Recomendaciones

Nuestra amplia experiencia en el sector de la leña y el carbón nos permite responder sus dudas

¿Cuál es el tipo de leña más apropiado para la chimenea?

Dependiendo de la dureza de cada madera, tienen una utilidad diferente.La madera de pino, que es considerada una leña blanda, es la más apropiada y ecológica para encender la chimenea, en forma de astillas. Una madera dura como la encina, que desprende mucho calor, tiene una duración muy prolongada y deja fantásticas brasas, por lo que es ideal para mantener el fuego durante más tiempo.

¿Dónde y cómo coloco la leña?

Nuestro servicio a domicilio incluye la colocación de la leña siempre que se trate de una descarga rodada accesible (sin tramos de escaleras, sin tener que atravesar el interior de las viviendas ni recorrer más de 20 metros). Es importante que, al realizar su pedido, nos informe sobre las condiciones de descarga.

Al ser un material muy pesado, recomendamos su colocación cerca de la chimenea o la barbacoa, en un lugar a cubierto. Si no dispone de leñera acondicionada para tal fin, puede apilarla en el garaje. El trastero o la terraza de viviendas convencionales, dúplex o áticos suelen ser lugares comunes para su colocación. Menos aconsejable sería almacenarla en el exterior y cubrirla con una lona, para así protegerla, pero todo depende del espacio del que se disponga.

¿Qué cantidad de leña debo adquirir?

En caso que necesitar leña para encender su chimenea en momentos puntuales, para hacer una barbacoa esporádicamente, la solución es adquirir leña envasada en sacos. En nuestras instalaciones puede encontrar leña envasada de gran calidad. Si, por el contrario, utiliza la chimenea habitualmente como sistema de calefacción o de apoyo a la misma, y se plantea adquirir un mínimo de 1.500 kg al año, puede hacer su pedido y contar con nuestro servicio a domicilio.

En Carborec le recomendamos acopiar sólo la que vaya a necesitar cada temporada. La leña continúa su proceso de secado, genera insectos y suciedad donde se apila, por lo que no es aconsejable no acumular grandes cantidades.

En nuestras instalaciones también disponemos de leña de encina envasada en cómodos sacos de 20 kg., adecuada para hogares de núcleos urbanos, evitando así problemas de almacenamiento y suciedad.

¿Cuándo debo comprar la leña?

La época óptima para adquirir leña son los meses de septiembre y octubre. La madera ha permanecido a la intemperie y, tras el verano, antes de la llegada de las lluvias, está perfecta para su combustión. Durante los meses de invierno se dispara la demanda se dispara, los tiempos de espera para la entrega de la leña se incremente considerablemente, y es más que probable que la leña se suministre mojada, debido a las inclemencias del tiempo.

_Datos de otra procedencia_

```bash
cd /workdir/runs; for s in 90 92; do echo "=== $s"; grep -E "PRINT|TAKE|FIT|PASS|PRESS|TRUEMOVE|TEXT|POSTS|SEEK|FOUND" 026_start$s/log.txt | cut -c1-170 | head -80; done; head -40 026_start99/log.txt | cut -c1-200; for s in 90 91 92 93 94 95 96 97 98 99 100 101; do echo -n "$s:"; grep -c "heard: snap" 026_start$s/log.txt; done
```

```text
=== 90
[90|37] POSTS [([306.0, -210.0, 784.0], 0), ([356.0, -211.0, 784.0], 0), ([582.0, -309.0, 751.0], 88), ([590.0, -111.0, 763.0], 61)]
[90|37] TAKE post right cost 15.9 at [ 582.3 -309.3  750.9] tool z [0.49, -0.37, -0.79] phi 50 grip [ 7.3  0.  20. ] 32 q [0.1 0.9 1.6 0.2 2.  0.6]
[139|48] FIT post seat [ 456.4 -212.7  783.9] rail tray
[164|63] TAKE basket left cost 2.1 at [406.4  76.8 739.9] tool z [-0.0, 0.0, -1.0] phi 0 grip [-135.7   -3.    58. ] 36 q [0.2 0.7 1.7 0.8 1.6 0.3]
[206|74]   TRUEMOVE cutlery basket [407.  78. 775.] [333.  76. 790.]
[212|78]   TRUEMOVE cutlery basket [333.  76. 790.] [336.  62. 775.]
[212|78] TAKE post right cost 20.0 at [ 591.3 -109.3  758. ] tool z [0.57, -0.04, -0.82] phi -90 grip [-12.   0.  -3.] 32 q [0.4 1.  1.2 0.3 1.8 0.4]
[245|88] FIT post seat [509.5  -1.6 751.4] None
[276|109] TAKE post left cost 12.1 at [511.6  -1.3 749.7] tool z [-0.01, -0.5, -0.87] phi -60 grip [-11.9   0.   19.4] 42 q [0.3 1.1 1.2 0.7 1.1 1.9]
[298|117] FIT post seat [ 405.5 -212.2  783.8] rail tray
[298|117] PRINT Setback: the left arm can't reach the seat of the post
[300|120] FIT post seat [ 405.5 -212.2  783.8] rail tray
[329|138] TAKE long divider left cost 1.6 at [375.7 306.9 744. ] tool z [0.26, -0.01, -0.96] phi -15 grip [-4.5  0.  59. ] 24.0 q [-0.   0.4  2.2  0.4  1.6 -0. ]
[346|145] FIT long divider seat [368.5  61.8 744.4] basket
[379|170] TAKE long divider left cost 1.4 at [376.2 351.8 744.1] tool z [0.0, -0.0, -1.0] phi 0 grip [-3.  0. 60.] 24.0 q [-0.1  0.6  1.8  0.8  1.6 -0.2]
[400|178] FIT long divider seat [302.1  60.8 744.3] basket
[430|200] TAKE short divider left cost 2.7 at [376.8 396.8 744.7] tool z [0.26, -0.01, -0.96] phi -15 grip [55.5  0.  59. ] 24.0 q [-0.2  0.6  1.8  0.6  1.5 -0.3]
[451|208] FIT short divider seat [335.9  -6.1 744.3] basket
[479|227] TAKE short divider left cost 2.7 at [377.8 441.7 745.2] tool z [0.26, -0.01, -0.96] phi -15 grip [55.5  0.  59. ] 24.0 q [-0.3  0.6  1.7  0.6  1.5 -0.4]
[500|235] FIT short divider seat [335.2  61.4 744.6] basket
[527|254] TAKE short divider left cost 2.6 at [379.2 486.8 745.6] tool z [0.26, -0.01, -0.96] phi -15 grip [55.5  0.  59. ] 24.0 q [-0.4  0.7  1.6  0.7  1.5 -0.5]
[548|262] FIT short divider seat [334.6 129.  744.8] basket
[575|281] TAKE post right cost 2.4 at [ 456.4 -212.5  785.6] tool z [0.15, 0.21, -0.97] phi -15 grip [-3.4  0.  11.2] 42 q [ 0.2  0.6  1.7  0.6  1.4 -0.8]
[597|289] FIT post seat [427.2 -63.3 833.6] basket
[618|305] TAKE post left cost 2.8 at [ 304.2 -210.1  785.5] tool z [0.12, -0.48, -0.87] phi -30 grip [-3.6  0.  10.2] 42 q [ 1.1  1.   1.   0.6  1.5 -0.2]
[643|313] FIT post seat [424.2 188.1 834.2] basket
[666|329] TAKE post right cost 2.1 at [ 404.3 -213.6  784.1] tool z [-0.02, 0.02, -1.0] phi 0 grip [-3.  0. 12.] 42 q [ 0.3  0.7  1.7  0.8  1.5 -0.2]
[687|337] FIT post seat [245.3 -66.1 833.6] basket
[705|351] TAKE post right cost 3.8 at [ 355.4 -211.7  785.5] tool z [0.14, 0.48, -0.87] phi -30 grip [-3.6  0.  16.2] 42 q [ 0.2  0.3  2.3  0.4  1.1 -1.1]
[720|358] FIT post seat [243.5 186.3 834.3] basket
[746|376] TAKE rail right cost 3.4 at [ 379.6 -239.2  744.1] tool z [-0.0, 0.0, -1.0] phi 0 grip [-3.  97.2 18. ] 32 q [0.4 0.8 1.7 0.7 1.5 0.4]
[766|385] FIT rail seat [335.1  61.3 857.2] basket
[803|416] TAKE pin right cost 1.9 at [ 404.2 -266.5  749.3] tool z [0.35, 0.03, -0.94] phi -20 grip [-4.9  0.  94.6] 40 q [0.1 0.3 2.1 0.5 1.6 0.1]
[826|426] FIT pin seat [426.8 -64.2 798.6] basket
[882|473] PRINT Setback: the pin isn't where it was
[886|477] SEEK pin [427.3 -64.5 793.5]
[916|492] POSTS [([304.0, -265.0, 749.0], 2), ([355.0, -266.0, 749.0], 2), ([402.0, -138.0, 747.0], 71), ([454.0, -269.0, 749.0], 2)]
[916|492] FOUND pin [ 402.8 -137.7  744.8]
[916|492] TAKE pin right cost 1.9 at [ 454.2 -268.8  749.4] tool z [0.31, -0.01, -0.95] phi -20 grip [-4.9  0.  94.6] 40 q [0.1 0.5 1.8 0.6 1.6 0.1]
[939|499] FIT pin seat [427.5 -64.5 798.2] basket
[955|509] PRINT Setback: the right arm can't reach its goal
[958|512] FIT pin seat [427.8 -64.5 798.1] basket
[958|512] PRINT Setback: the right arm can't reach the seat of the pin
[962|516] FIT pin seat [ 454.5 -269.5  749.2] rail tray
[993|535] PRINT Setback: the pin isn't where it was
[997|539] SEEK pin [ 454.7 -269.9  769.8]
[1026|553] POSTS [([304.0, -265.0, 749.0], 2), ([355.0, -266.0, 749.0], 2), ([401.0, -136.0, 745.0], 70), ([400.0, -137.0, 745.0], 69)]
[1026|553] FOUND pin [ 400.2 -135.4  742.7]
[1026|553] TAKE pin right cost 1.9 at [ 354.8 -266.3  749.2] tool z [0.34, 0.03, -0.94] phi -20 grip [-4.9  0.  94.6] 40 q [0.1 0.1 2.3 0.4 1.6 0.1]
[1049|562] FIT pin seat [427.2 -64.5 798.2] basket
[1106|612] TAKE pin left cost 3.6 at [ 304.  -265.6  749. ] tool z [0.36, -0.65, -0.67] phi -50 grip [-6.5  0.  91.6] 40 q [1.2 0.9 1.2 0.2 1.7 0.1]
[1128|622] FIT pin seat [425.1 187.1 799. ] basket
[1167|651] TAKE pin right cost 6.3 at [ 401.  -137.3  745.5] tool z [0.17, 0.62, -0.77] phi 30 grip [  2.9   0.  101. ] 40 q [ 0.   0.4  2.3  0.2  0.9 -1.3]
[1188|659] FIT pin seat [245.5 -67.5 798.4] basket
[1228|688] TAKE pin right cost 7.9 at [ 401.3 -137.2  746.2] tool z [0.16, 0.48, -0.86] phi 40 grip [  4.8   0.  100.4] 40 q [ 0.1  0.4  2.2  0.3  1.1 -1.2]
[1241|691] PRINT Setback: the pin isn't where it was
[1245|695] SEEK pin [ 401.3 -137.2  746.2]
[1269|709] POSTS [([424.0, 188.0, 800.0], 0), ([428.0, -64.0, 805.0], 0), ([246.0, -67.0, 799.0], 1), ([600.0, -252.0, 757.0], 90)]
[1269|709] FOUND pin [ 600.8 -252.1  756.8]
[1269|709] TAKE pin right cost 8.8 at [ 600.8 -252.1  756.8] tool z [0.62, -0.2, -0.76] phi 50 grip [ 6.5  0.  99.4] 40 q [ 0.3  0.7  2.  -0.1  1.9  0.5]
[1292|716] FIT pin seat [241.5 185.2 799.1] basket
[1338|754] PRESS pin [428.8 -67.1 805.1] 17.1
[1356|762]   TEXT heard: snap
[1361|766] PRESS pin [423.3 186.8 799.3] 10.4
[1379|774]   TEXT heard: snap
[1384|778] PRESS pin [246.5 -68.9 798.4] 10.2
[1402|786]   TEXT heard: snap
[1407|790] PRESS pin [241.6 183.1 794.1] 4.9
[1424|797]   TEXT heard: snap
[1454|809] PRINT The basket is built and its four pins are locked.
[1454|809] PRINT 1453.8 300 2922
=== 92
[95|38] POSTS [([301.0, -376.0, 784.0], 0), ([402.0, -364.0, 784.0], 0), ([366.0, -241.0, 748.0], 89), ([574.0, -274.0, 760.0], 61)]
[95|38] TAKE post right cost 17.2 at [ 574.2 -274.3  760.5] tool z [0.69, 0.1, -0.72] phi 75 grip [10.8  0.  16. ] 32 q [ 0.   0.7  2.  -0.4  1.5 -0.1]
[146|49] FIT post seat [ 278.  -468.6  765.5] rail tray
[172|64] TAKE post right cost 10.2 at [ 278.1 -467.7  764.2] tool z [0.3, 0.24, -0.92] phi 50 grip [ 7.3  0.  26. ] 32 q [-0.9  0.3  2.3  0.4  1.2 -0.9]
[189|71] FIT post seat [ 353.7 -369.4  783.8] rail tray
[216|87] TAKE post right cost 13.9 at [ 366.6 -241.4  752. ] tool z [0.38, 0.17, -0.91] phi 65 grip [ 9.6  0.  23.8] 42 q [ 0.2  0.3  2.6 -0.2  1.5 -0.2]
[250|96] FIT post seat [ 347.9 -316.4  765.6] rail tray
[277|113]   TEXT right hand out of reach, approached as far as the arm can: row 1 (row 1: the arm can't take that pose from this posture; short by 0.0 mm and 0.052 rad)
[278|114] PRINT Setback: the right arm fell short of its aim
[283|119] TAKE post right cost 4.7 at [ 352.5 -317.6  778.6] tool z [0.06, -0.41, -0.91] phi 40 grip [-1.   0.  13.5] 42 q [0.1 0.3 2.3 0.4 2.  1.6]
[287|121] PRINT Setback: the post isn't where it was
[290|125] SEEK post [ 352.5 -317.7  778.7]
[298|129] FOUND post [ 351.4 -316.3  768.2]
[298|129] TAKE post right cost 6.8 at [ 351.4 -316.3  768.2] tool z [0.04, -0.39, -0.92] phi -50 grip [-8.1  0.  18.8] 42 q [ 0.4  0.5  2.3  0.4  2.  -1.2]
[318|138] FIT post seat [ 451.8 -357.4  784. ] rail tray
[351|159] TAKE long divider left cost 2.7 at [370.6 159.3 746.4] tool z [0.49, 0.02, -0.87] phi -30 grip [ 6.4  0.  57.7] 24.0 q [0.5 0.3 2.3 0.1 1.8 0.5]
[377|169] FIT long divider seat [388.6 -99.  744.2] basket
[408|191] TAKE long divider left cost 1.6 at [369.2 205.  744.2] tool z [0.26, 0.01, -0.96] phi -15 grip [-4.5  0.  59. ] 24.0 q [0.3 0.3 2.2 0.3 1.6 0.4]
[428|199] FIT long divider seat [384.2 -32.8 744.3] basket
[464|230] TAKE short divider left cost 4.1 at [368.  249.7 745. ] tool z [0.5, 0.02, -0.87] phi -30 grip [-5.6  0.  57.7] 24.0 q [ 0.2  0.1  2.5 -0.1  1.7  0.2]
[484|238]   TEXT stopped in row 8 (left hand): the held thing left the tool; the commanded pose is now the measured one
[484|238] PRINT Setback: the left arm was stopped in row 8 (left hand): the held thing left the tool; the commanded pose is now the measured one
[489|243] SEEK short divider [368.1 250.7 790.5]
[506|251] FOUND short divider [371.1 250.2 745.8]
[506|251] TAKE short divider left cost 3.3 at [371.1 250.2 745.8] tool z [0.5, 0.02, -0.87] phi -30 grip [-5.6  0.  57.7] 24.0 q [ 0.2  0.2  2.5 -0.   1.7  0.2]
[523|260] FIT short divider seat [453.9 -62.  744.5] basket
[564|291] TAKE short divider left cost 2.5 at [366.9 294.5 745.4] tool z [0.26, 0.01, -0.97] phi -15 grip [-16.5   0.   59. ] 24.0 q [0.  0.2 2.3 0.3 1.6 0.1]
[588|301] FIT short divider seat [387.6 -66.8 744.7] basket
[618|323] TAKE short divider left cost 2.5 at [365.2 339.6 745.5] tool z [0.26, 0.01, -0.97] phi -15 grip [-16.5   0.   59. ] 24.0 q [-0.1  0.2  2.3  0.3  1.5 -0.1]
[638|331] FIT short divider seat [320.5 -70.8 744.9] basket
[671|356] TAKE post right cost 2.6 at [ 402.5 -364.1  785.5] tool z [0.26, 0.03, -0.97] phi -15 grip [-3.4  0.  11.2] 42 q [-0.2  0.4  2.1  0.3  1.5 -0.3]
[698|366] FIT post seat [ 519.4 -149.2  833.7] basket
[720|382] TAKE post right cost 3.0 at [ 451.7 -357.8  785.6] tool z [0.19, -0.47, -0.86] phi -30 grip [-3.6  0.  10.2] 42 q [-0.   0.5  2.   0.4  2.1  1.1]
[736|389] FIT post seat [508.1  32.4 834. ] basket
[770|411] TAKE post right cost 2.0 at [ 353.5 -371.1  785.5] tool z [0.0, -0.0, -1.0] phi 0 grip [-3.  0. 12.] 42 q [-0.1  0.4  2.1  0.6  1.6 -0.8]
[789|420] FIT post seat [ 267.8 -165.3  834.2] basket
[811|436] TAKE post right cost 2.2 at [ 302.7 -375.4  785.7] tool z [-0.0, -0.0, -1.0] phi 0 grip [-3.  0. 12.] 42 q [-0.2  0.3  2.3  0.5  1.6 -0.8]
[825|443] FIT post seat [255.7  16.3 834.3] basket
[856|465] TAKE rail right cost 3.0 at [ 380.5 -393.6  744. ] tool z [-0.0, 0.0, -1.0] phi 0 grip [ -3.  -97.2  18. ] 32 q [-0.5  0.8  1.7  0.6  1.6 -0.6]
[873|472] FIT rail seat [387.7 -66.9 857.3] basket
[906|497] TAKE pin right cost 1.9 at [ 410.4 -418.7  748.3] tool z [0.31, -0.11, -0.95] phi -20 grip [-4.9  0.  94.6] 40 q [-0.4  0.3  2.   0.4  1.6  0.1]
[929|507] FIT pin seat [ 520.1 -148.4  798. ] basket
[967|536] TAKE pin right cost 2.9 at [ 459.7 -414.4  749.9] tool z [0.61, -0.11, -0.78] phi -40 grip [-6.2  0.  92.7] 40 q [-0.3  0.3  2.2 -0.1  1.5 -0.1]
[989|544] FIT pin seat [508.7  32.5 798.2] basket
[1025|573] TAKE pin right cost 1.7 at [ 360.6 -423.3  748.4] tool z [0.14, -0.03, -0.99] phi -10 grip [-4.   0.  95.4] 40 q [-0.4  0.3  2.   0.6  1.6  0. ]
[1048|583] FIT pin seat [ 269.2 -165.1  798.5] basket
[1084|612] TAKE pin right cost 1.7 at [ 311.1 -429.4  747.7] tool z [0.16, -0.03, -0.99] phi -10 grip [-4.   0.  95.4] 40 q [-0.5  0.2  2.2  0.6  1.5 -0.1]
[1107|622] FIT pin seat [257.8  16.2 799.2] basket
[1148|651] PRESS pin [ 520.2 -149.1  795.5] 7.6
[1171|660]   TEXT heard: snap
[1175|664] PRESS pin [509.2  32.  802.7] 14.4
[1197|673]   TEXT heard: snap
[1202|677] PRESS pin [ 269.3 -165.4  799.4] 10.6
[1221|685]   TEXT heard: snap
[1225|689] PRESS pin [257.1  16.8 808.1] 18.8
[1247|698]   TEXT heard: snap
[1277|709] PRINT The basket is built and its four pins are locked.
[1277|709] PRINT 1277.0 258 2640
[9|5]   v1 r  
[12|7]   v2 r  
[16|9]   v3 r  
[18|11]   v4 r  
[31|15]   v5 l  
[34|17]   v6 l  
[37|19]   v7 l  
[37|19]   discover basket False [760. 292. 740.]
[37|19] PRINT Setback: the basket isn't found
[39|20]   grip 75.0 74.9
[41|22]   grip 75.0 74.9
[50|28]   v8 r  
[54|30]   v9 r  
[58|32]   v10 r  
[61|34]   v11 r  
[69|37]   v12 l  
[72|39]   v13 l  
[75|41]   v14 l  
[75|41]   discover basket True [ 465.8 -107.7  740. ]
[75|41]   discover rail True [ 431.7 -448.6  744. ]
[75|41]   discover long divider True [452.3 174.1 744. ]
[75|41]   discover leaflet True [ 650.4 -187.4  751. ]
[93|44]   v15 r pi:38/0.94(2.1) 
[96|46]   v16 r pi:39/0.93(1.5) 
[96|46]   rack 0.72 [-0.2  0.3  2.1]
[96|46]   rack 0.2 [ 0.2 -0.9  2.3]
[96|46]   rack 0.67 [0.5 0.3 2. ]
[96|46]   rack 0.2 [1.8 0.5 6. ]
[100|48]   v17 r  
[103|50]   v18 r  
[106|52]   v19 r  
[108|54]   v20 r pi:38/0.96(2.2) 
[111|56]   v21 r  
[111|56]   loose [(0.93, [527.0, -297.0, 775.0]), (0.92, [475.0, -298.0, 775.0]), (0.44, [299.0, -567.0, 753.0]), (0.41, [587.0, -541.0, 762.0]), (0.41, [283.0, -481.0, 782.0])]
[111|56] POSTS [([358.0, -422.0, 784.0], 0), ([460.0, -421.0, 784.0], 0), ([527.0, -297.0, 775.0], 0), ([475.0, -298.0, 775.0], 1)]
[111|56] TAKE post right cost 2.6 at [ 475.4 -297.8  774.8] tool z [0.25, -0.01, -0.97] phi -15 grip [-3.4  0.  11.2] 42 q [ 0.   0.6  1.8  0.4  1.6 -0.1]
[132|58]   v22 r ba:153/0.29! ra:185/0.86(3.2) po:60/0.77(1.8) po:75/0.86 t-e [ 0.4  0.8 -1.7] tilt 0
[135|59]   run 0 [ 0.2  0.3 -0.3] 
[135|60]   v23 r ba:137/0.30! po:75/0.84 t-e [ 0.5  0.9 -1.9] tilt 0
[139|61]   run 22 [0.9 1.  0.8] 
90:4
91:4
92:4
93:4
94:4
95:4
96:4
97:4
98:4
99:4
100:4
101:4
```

¿Qué es la 'humedad' de la madera?

Recién cortada la leña, hablamos de ‘madera verde’. Esta leña pasa por un proceso de secado en el campo durante meses, hasta que se convierte en ‘madera seca’. Es importante diferenciar la madera que tiene humedad interior (‘madera verde’) y la madera que, estando seca, se ha mojado por la lluvia, estando húmeda únicamente en su exterior. Esta madera, cuando entra en combustión, pierde su humedad enseguida.

Si la leña se ha mojado a causa de la lluvia, es aconsejable depositarla algunas horas cerca del calor de la chimenea antes de su combustión, y solucionar así el problema. No obstante, es recomendable ser previsor y anticipar la compra de la leña antes de que lleguen las inclemencias invernales.

Lo que nunca se debe quemar

Jamás debemos usar como combustible o para encender nuestra chimenea o estuva madera que haya sido tratada o pintada, tableros o madera contrachapada, telas o trapos, plásticos, revistas o impresos en papel cuché, plásticos, papel de aluminio o metalizado ni ningún resto de basura deméstica.

¿Cómo debo alimentar la chimenea?

La chimenea o estufa que arde correctamente es más eficiente, prodece más calor y menos humos. Debemos comprobar a menudo que la entrada de aire no se encuentra bloqueada por hollín o suciedad.

Una vez prendidos los primeros troncos, aconsejamos no poner una gran cantidad de leña a la vez. Esto produciría la reducción del aporte de aire necesarios para su combustión. Siempre es recomendable añadir la leña más frecuentemente que con mayor cantidad. Ahorraremos combustible y nuestra chimenea se mantendrá limpia por más tiempo.